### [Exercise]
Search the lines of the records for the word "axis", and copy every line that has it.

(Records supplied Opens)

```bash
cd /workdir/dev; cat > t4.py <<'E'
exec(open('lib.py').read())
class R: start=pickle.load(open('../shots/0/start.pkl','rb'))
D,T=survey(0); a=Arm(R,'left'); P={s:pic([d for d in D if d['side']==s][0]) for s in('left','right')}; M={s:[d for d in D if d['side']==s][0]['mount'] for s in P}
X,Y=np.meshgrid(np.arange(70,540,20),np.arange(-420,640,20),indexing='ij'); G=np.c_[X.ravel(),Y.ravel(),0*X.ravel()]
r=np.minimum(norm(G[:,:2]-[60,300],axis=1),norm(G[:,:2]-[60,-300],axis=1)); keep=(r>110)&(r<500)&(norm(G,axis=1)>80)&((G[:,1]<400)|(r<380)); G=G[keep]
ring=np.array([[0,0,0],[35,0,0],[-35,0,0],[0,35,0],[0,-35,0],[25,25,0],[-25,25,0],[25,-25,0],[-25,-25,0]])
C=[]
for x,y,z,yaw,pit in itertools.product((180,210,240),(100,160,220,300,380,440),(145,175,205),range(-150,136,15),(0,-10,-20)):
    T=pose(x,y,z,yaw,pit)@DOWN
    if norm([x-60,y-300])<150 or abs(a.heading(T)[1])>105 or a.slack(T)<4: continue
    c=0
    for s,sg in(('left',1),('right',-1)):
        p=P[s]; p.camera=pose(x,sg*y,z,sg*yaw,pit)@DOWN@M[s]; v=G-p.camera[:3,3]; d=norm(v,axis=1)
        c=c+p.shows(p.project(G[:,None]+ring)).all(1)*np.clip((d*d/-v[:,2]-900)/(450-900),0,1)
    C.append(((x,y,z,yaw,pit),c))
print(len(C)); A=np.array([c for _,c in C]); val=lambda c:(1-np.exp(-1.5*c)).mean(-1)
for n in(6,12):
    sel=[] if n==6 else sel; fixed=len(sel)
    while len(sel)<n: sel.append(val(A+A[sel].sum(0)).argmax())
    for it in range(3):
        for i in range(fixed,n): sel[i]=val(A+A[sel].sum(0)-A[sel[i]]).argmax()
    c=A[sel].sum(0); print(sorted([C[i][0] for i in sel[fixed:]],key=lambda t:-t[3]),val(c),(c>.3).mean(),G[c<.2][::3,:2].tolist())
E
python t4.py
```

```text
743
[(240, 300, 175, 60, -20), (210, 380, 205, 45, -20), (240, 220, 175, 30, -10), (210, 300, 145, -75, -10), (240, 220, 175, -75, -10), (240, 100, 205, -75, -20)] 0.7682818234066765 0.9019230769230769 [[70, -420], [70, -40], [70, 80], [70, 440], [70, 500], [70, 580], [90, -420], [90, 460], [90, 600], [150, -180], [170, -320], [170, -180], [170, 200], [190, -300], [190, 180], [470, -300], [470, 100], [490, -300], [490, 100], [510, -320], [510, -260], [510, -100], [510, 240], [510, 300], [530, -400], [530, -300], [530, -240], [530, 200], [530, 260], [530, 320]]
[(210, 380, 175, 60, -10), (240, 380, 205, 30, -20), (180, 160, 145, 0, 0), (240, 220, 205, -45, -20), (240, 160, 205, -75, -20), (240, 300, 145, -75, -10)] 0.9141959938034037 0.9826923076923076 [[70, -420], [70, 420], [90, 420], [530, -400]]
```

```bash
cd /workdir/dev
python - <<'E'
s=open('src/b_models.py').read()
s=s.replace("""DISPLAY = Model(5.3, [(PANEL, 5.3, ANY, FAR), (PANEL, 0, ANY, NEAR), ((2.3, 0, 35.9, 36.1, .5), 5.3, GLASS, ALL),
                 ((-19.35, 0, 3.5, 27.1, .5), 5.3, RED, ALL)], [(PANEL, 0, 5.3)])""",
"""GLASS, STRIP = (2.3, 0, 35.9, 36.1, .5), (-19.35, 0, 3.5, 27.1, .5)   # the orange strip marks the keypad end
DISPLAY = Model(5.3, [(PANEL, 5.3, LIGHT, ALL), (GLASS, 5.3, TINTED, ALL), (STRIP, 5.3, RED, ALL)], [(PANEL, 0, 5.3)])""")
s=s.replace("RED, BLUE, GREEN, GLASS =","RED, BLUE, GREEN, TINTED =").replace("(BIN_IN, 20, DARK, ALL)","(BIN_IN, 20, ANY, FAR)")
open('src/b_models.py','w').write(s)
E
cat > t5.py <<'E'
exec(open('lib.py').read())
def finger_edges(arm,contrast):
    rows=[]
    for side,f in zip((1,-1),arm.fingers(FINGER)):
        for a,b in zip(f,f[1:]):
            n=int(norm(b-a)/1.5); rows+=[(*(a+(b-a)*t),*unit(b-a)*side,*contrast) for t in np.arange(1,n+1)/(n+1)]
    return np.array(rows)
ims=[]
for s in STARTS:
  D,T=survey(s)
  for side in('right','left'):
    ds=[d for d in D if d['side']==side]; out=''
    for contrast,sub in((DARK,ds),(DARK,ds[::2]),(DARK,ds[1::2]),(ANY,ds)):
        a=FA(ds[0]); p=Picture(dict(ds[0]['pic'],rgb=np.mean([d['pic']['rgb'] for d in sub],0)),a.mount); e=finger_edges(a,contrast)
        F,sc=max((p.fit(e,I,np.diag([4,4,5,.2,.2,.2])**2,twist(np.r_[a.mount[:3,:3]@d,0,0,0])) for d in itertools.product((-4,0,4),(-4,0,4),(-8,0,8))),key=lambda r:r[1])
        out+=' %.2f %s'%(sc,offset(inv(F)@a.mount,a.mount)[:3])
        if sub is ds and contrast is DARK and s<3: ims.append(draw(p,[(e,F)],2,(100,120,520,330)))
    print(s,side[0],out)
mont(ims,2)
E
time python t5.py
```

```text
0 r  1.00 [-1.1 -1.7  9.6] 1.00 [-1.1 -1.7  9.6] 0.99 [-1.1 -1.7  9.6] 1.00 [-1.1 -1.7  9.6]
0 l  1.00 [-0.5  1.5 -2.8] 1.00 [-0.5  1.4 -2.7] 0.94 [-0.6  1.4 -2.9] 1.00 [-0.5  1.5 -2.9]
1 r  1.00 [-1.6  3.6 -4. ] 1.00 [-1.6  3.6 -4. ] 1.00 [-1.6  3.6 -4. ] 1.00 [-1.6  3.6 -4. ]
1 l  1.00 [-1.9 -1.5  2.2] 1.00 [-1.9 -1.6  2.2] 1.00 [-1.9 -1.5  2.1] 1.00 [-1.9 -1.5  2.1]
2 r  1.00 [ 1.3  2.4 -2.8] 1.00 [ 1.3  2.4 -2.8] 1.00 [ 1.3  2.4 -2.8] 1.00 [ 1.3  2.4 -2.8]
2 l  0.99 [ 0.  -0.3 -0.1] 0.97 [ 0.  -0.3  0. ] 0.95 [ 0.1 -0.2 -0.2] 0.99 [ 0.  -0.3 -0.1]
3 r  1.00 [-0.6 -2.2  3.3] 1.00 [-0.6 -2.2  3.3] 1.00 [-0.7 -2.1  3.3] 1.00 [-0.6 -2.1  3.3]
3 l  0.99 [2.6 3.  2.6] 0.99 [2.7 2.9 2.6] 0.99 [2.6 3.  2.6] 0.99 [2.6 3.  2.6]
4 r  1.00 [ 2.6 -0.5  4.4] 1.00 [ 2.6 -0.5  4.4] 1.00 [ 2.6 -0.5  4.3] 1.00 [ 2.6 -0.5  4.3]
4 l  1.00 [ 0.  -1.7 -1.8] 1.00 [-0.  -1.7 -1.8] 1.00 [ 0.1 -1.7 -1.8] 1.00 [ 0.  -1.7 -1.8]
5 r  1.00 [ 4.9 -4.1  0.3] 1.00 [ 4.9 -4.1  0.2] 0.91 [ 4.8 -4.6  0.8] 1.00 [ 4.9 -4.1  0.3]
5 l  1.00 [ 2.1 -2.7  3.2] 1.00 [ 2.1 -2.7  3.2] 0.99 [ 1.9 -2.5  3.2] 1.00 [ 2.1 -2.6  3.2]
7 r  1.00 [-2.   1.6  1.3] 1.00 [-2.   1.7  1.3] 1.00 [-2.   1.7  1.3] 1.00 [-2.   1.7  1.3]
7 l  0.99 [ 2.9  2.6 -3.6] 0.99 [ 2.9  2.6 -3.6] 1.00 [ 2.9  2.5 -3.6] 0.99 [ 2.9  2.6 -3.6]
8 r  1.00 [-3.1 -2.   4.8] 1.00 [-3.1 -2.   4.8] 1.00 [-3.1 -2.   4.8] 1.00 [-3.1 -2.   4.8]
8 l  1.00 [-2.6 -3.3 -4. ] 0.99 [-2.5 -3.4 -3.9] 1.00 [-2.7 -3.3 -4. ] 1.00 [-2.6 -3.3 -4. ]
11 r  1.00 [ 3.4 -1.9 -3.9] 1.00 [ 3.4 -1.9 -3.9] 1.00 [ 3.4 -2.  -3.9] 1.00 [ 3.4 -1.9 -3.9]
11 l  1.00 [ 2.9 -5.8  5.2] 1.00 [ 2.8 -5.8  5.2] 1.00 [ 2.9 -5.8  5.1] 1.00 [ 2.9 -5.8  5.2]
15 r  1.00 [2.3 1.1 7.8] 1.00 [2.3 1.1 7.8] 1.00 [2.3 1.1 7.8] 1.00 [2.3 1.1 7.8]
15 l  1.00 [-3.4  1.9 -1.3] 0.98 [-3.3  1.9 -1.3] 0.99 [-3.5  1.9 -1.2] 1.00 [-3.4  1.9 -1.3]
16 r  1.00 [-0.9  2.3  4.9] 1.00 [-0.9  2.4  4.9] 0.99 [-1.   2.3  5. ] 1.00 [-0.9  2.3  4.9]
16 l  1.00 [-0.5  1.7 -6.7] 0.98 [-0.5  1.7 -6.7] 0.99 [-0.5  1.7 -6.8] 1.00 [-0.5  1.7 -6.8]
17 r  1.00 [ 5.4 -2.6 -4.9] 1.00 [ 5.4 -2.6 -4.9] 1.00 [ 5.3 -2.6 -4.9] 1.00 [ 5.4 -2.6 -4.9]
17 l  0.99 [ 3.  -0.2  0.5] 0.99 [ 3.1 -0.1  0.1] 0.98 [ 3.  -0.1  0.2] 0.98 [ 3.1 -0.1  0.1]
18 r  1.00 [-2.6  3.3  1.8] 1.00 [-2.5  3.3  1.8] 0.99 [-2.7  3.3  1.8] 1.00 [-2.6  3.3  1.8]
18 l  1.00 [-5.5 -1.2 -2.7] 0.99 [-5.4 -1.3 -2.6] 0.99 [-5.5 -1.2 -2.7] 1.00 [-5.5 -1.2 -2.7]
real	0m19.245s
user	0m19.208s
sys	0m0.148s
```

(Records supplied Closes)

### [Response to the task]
r=np.minimum(norm(G[:,:2]-[60,300],axis=1),norm(G[:,:2]-[60,-300],axis=1)); keep=(r>110)&(r<500)&(norm(G,axis=1)>80)&((G[:,1]<400)|(r<380)); G=G[keep]
        p=P[s]; p.camera=pose(x,sg*y,z,sg*yaw,pit)@DOWN@M[s]; v=G-p.camera[:3,3]; d=norm(v,axis=1)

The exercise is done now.